To add user1 to the same group as user2:
usermod -a -G user2 user1
Then modify the permission of the folder you want to copy into:
chmod g+w /path/to/directory

How can I setup the permissions in Linux so that two users can update the same SVN working copy on the server?

My server has both Subversion and Apache installed, and the Apache web directory is also a Subversion working copy. The reason for this is that the simple command svn update /server/staging will deploy the latest source to the staging server.
Apache public web directory: /server/staging — (This is an SVN working copy.)
I have two users on my server, 'richard' and 'austin'. They both are members of the 'developers' group. I recursively set permissions on the /server directory to richard:developers, using "sudo chown -R richard:developers /server".
I then set the permissions to read, write and execute for both 'richard' and the 'developers' group.
So surely, 'austin' should now be able to use the svn update /server/staging command? However, when he tries, he gets the error:
svn: Can't open file '/server/staging/.svn/lock': Permission denied
If I recursively change the owner of /server to austin:developers, he can run the command just fine, but then 'richard' can't.
How do I fix the problem? I want to create a post-commit hook with to automatically deploy the staging site when files are committed, but I can't see a way for that to work for both users. The hook would be:
/usr/bin/svn update /server/staging
Using the same user account for both of them wouldn't really be an acceptable solution, and I'm not aware of any way to run the command inside the hook as 'root'.
Any help is appreciated!
Directory Set Group ID
If the setgid bit on a directory entry is set, files in that directory will have the group ownership as the directory, instead of than the group of the user that created the file.
This attribute is helpful when several users need access to certain files. If the users work in a directory with the setgid attribute set then any files created in the directory by any of the users will have the permission of the group. For example, the administrator can create a group called spcprj and add the users Kathy and Mark to the group spcprj. The directory spcprjdir can be created with the set GID bit set and Kathy and Mark although in different primary groups can work in the directory and have full access to all files in that directory, but still not be able to access files in each other's primary group.

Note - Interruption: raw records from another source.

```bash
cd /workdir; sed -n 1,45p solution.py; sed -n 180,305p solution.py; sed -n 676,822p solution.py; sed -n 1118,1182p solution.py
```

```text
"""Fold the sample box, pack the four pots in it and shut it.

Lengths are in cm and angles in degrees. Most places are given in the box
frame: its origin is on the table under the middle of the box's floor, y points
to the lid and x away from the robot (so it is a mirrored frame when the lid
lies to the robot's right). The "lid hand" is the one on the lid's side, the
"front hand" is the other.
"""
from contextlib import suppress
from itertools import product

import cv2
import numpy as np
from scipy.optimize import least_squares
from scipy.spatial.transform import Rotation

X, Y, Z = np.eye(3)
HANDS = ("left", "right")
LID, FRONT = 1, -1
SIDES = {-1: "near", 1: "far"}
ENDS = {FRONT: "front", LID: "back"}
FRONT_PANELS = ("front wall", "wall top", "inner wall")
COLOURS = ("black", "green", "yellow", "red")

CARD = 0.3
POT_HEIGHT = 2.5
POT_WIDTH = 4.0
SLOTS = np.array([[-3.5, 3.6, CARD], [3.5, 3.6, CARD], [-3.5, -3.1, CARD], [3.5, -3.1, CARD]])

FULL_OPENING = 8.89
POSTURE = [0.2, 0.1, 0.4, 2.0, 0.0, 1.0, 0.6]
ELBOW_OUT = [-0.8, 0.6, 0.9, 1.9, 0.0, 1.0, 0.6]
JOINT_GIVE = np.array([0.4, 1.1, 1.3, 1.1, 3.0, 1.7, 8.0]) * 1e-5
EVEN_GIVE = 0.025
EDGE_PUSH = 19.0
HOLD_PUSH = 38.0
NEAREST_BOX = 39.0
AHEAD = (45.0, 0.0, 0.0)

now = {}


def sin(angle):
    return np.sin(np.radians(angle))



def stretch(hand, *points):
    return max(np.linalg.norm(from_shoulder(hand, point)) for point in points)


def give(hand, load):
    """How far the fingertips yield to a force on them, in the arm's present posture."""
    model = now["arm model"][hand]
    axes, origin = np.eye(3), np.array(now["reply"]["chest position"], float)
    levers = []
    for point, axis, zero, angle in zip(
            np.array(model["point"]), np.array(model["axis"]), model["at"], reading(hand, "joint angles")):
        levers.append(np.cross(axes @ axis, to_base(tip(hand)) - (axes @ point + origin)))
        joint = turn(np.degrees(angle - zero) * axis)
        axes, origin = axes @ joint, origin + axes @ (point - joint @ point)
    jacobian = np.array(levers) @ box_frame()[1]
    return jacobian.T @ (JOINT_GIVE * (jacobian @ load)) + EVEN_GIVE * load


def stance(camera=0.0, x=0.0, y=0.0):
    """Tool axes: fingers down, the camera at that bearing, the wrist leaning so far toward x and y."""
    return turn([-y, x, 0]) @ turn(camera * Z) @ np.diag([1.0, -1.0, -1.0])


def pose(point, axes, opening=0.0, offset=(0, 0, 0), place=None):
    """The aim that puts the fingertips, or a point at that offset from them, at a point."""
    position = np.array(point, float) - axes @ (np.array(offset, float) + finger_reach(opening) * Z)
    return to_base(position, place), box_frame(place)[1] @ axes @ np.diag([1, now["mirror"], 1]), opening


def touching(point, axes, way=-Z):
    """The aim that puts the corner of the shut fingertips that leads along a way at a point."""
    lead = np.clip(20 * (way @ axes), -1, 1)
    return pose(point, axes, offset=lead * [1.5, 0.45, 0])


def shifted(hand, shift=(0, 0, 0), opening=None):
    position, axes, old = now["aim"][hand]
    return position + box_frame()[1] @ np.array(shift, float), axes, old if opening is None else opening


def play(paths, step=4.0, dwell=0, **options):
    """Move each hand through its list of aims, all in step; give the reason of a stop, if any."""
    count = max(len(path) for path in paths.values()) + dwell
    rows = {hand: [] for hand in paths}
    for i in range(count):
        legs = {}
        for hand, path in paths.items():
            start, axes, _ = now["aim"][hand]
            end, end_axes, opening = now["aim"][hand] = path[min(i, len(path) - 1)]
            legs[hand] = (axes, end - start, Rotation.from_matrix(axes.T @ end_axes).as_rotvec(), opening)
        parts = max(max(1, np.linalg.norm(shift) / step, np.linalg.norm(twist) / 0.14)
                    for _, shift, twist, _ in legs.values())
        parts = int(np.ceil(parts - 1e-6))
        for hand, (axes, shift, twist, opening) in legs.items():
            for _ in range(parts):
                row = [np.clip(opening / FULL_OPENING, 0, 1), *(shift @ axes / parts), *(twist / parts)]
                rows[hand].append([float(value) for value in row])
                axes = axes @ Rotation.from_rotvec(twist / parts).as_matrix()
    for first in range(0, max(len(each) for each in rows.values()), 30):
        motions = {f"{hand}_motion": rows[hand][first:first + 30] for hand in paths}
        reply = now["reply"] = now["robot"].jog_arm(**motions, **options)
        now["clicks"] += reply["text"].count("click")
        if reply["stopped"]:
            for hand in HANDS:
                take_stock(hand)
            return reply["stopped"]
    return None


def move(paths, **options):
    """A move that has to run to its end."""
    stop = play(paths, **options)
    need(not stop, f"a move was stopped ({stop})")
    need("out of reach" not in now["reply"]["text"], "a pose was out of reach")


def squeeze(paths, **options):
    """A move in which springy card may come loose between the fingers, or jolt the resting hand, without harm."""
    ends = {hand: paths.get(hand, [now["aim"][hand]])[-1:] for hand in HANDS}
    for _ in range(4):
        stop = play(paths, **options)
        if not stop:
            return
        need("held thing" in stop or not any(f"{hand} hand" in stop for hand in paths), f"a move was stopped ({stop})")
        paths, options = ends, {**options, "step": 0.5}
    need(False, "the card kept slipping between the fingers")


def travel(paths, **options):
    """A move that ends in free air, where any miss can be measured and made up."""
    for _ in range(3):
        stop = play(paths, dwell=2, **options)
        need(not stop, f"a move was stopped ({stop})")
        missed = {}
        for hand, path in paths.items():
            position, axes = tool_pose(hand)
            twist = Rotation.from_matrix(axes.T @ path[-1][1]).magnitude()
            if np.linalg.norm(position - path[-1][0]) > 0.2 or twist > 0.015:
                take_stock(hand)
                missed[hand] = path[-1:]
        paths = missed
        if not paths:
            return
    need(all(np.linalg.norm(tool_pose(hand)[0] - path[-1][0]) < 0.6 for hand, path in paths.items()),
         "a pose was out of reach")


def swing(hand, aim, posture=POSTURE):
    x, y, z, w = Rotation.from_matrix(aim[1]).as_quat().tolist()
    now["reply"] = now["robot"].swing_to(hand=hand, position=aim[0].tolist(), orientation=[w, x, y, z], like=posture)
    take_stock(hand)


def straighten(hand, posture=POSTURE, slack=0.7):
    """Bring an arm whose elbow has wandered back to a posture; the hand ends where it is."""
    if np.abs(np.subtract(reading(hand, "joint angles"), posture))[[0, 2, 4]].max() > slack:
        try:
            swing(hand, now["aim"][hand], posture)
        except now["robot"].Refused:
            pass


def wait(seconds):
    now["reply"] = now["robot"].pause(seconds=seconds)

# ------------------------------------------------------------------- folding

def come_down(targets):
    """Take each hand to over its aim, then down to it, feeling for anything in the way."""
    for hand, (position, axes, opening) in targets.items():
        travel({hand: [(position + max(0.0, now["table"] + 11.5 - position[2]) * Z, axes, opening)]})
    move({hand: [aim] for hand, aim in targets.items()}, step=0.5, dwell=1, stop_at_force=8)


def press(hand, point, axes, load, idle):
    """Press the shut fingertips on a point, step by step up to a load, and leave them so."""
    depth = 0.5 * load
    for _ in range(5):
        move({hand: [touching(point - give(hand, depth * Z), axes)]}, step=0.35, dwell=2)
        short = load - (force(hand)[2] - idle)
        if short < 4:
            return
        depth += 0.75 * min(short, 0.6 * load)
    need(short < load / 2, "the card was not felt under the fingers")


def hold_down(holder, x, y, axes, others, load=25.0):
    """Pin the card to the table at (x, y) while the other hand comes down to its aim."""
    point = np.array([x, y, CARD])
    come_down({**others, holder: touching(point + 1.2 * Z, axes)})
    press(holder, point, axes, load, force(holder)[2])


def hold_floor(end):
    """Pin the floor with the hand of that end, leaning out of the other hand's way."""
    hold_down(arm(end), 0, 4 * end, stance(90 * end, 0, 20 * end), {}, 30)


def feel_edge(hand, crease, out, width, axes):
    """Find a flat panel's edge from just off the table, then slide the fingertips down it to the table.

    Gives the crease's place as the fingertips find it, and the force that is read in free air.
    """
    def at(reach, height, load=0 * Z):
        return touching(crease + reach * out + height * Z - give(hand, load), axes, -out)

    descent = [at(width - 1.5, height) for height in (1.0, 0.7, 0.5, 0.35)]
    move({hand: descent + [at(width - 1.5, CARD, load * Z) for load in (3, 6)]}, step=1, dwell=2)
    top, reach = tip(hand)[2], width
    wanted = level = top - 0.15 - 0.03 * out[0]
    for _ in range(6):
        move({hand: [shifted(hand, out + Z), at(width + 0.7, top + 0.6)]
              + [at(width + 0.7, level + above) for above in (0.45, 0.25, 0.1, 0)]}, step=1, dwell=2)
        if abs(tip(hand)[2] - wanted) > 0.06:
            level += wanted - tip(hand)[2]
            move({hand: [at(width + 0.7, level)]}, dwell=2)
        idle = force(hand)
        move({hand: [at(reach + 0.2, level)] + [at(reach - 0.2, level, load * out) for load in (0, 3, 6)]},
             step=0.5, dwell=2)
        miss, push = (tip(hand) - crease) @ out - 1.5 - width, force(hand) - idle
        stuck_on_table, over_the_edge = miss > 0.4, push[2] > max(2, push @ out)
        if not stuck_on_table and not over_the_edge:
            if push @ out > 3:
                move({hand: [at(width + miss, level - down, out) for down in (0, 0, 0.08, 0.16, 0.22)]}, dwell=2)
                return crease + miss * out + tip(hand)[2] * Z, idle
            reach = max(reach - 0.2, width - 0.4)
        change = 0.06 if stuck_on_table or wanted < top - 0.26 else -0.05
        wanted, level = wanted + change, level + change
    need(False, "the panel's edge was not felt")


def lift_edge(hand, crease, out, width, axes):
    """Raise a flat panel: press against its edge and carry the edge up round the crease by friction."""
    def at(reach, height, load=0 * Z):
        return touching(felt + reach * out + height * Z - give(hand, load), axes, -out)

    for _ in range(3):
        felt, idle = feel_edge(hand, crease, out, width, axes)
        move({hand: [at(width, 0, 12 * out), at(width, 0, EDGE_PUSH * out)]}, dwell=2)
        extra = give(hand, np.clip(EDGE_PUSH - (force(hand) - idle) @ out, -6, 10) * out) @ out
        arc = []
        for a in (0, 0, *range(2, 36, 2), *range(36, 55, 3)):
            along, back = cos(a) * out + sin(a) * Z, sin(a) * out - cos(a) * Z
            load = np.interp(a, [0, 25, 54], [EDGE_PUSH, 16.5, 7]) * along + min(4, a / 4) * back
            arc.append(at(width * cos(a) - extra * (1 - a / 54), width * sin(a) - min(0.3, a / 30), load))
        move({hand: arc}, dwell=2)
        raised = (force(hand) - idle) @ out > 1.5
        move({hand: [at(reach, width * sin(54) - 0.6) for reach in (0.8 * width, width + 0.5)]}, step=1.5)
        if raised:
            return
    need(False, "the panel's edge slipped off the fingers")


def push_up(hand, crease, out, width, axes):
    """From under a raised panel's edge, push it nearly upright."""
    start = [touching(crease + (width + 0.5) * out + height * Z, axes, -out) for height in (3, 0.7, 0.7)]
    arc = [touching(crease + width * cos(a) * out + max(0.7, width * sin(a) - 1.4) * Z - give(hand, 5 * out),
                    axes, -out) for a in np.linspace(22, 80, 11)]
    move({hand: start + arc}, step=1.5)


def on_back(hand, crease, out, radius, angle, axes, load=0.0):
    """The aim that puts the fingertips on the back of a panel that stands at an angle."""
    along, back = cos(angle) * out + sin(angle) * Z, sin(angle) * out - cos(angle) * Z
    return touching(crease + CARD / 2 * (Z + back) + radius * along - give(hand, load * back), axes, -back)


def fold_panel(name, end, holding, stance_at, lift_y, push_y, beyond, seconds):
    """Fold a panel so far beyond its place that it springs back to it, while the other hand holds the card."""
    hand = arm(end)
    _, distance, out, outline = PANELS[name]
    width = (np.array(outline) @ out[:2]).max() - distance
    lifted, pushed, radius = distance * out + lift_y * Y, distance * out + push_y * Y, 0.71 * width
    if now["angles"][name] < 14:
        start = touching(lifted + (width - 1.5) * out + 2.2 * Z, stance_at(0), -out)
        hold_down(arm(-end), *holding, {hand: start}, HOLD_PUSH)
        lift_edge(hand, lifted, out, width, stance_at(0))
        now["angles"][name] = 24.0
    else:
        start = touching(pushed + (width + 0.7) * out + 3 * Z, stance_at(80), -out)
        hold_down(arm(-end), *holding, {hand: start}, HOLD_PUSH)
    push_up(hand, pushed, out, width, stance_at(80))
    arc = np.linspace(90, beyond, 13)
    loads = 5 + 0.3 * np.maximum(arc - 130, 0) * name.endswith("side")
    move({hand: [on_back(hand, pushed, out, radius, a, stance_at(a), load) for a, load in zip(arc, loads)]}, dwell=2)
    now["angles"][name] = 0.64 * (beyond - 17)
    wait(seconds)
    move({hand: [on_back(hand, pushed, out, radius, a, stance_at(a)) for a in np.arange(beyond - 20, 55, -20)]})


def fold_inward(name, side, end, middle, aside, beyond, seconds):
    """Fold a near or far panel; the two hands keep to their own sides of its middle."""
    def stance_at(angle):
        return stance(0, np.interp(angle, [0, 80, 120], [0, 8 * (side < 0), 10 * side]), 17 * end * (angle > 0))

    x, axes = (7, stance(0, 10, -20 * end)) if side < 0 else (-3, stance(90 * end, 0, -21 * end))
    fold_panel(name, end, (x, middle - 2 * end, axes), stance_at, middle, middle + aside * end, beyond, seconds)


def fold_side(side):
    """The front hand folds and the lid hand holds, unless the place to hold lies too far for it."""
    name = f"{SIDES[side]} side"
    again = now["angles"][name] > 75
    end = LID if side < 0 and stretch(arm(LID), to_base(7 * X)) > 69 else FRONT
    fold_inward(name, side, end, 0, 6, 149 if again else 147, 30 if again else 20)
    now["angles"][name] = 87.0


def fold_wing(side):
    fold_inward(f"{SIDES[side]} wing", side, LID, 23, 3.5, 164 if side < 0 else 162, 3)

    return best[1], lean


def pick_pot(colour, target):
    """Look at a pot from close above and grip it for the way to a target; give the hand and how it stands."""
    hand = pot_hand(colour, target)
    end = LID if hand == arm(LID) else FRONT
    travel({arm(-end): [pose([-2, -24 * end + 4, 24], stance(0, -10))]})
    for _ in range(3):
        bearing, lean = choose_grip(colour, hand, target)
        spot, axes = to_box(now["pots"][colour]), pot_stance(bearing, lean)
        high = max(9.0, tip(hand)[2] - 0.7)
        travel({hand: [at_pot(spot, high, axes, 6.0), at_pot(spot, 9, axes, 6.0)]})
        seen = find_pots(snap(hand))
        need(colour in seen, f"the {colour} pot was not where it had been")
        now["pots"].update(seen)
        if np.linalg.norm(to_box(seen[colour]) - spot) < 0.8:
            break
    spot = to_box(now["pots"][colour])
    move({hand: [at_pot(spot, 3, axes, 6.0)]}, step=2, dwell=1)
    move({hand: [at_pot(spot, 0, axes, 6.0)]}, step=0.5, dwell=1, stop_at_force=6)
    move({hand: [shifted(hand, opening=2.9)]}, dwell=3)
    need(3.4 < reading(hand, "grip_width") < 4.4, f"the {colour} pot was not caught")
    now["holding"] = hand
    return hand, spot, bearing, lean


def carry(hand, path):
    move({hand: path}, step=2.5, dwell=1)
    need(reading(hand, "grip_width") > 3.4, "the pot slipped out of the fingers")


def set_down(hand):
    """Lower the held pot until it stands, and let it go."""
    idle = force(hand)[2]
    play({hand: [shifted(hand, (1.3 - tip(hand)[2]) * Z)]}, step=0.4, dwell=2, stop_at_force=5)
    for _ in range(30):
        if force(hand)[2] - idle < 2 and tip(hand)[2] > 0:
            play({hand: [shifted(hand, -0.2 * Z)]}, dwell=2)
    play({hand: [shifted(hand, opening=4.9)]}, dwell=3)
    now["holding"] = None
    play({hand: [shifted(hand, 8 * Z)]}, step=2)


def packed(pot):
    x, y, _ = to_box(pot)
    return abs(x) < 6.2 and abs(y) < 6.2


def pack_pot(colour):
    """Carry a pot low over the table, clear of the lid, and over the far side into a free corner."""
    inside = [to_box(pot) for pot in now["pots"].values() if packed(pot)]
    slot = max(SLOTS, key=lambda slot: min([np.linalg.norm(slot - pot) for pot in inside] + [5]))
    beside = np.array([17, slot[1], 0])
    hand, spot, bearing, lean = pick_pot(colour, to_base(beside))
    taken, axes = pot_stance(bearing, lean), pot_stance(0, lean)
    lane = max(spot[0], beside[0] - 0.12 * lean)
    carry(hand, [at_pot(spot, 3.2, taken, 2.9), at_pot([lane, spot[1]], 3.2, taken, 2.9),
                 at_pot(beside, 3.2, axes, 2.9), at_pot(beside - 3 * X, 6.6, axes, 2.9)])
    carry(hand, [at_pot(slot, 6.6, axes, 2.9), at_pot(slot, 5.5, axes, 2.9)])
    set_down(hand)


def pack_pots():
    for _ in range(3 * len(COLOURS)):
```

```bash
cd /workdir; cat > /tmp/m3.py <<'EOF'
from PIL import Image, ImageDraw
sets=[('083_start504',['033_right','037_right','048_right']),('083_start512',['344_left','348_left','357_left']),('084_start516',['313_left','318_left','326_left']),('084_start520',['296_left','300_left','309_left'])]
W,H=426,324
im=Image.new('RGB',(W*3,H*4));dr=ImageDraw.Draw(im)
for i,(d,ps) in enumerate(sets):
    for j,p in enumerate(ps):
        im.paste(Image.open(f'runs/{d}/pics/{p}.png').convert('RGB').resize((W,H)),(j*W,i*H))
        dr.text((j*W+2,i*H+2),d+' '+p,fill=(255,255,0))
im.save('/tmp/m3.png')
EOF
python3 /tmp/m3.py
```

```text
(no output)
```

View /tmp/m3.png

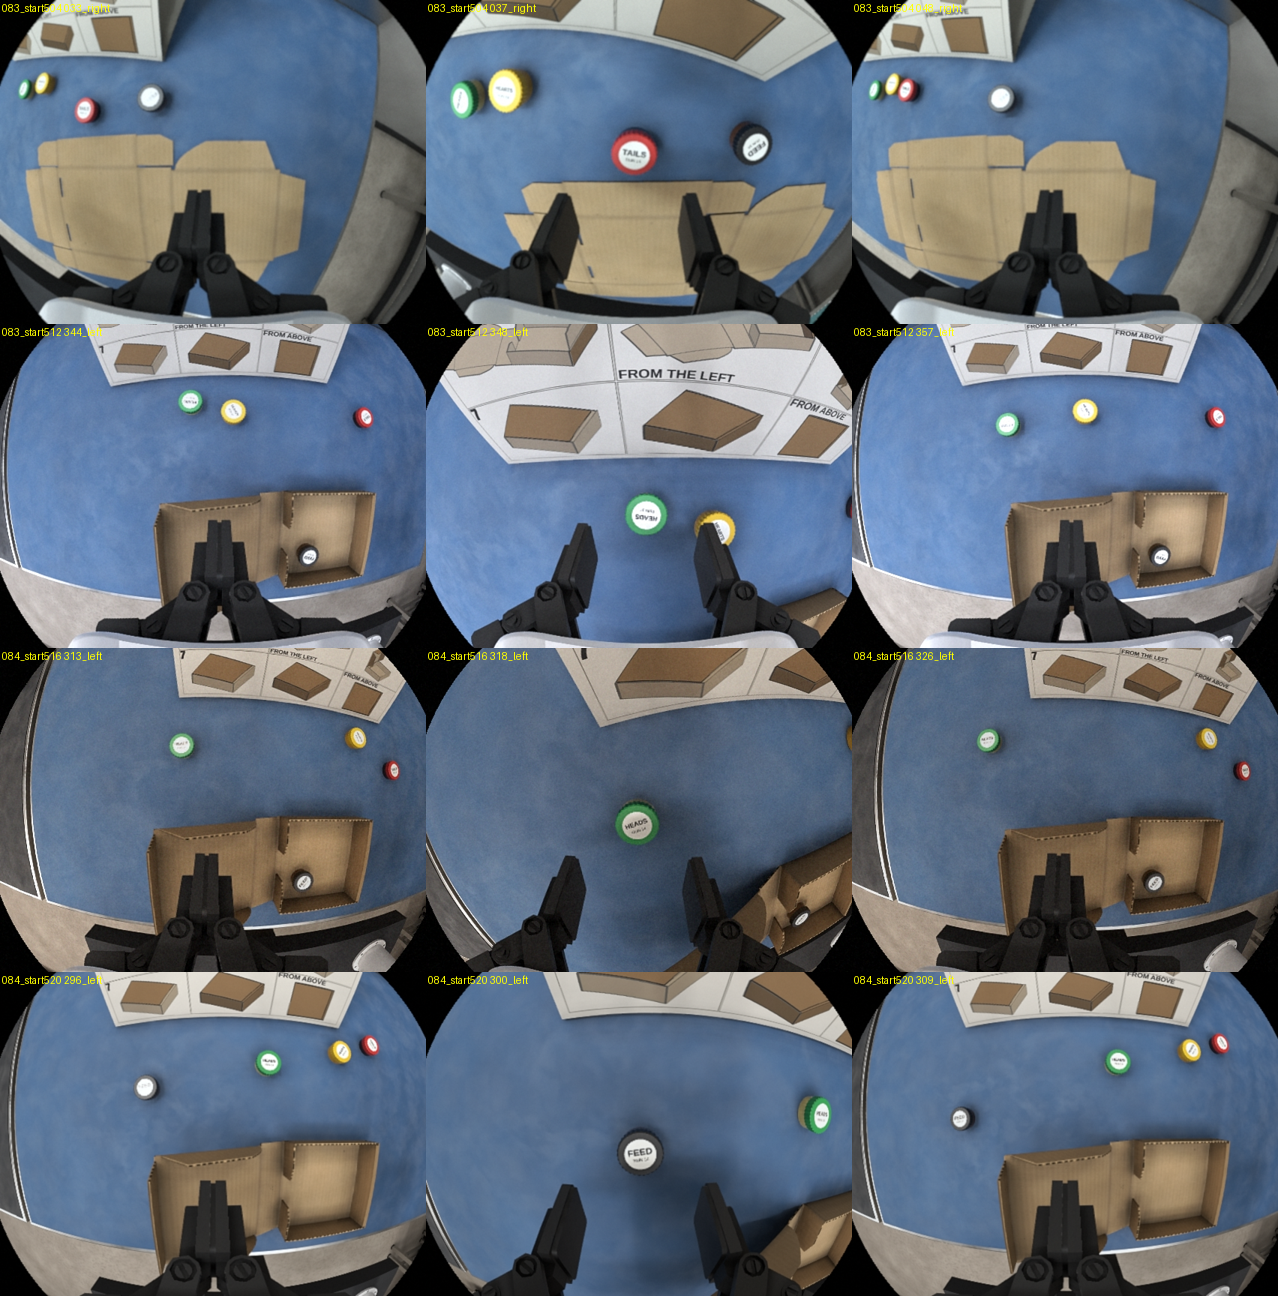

The following command will set the GID bit on a directory:
chmod g+s spcprjdir
The directory listing of the directory "spcprjdir":
drwxrwsr-x 2 kathy spcprj 1674 Sep 17 1999 spcprjdir
The "s'' in place of the execute bit in the group permissions causes all files written to the directory "spcprjdir" to belong to the group "spcprj" .
edit: source = Linux Files and File Permissions
I would set up svnserve which is a simple Subversion server using the svn:// protocol. You can set this up so it runs under its own user account, then the repository would only be accessed by that one user. This user could then have the correct privileges to run svn update /server/staging on a post-commit hook.
in your svn repo, you can find a 'conf' directory where you set permissions. you have 3 files there:
authz
passwd
svnserve.conf
you set in the authz file which users have which kind of acces, per user or per group. you set groups there, SVN groups not linux user groups (hashed lines are comments):
[groups]
# harry_and_sally = harry,sally
projectgroup = richard,austin
# [/foo/bar]
# harry = rw -- user harry has read/write access
# * = -- everybody have no access
# [repository:/baz/fuz]
# #harry_and_sally = rw -- harry_and_sally group members have read/write access
# * = r -- everyone has read access
[/server/staging]
#projectgroup = rw
* = r
work around this example and set your config. in the 'passwd' file you set up users passwords. execute
cat passwd
you'll get commented file with explanation how to set it up.
I use WebDAV - all SVN updates and commits are handled via apache and I never have such problems.